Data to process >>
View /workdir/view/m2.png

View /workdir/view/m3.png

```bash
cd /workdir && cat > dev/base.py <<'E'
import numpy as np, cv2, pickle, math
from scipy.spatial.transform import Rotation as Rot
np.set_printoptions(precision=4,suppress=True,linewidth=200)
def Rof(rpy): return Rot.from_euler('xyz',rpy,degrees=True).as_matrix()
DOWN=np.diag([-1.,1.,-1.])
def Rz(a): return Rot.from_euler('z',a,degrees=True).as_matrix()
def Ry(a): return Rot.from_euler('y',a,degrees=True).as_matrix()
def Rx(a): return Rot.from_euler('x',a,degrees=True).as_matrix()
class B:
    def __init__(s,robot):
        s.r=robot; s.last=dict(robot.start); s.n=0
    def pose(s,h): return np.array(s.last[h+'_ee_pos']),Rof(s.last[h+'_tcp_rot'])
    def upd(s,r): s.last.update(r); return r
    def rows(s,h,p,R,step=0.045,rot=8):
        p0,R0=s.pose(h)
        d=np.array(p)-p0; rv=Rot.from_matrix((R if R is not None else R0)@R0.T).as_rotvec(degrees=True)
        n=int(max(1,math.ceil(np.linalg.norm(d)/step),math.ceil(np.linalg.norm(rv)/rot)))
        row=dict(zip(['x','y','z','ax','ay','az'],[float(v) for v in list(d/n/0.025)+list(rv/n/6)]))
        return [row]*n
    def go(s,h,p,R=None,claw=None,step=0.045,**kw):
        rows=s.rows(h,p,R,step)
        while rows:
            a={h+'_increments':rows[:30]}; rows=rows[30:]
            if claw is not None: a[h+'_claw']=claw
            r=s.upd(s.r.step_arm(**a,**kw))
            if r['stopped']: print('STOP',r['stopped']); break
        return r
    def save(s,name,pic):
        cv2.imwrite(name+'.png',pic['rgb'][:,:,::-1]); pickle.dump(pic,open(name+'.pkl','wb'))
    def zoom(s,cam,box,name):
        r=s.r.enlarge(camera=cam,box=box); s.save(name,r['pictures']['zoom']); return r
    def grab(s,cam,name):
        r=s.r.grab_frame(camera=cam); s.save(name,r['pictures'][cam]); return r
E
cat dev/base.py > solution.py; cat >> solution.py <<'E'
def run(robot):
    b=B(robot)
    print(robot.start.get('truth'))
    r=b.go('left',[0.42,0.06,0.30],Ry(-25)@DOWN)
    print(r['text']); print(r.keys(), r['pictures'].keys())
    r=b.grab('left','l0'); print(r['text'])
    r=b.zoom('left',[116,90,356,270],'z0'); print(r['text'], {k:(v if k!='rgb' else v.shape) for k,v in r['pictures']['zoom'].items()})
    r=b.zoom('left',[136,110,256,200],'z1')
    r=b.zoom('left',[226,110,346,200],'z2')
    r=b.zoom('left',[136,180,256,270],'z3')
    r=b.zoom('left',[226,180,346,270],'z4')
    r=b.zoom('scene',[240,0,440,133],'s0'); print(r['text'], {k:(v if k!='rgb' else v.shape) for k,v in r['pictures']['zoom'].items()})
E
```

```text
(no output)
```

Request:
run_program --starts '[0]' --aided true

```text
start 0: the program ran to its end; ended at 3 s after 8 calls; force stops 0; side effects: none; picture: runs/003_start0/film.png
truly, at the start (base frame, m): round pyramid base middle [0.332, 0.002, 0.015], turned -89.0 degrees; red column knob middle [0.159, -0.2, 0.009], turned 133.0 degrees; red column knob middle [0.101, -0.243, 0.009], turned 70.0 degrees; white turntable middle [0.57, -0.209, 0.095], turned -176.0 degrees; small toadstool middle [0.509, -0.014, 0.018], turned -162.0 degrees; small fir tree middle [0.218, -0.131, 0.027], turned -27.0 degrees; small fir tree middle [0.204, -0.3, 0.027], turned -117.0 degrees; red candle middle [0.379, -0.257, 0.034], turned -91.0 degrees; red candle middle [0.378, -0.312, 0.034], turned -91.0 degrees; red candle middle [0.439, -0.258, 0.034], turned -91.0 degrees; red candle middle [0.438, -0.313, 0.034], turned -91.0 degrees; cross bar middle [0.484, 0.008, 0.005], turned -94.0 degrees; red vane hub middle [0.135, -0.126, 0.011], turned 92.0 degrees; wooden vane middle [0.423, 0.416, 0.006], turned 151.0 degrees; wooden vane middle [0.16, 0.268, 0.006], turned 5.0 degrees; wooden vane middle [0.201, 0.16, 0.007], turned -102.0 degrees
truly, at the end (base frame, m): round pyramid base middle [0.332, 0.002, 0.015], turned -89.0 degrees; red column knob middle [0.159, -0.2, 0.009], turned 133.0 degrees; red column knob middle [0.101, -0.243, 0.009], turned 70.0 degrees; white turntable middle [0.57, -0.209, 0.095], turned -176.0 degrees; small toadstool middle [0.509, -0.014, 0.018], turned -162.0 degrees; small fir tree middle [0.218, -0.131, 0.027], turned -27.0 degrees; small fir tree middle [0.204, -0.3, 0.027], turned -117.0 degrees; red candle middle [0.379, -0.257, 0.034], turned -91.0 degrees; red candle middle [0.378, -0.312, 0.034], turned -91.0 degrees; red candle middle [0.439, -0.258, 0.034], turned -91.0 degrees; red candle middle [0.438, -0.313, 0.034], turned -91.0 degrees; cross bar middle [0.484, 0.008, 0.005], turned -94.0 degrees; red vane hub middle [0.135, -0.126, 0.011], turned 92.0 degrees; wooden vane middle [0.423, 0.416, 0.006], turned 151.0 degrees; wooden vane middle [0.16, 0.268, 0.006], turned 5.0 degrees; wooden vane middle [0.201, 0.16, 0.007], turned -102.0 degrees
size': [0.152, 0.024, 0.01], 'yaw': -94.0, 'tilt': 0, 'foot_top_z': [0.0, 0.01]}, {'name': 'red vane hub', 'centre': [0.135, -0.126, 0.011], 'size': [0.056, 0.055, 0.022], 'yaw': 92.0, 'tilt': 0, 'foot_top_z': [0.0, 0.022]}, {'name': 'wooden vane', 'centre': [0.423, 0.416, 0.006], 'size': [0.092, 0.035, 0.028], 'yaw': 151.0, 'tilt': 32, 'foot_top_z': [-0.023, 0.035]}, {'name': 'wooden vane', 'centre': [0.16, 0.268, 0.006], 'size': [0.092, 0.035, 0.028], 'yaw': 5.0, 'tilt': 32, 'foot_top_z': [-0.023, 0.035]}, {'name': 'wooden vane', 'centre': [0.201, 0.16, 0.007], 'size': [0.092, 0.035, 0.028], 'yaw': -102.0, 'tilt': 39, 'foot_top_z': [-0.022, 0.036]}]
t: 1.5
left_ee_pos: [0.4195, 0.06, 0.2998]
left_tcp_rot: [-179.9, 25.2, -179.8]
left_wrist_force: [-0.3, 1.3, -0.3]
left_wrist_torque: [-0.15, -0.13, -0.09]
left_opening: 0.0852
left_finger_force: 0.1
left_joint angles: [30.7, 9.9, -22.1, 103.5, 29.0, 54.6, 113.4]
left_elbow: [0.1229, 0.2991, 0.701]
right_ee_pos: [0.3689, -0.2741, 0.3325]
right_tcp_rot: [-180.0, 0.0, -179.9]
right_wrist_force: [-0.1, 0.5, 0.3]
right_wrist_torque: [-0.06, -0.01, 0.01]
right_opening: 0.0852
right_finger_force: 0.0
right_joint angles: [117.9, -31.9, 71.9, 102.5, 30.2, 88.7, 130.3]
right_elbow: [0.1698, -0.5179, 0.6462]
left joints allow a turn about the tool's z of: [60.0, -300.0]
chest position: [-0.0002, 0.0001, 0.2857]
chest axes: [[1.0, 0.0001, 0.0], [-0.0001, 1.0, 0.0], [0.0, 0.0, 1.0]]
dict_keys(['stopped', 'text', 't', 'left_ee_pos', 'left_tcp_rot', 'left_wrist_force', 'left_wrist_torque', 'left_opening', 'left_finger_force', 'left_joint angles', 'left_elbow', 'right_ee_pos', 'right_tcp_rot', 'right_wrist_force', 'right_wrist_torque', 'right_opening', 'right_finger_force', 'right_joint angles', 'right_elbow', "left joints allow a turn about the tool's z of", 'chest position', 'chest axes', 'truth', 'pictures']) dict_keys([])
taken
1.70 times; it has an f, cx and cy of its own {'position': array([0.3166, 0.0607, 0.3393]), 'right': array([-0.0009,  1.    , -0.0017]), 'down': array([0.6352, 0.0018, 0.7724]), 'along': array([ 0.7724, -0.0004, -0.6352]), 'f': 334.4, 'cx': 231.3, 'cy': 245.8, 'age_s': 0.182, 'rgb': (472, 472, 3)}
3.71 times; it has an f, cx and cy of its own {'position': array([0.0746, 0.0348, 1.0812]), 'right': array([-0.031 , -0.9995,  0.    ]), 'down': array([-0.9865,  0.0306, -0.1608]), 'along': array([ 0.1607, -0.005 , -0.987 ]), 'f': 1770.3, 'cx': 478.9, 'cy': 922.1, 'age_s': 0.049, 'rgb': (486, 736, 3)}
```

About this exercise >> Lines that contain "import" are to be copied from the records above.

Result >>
import numpy as np, cv2, pickle, math
from scipy.spatial.transform import Rotation as Rot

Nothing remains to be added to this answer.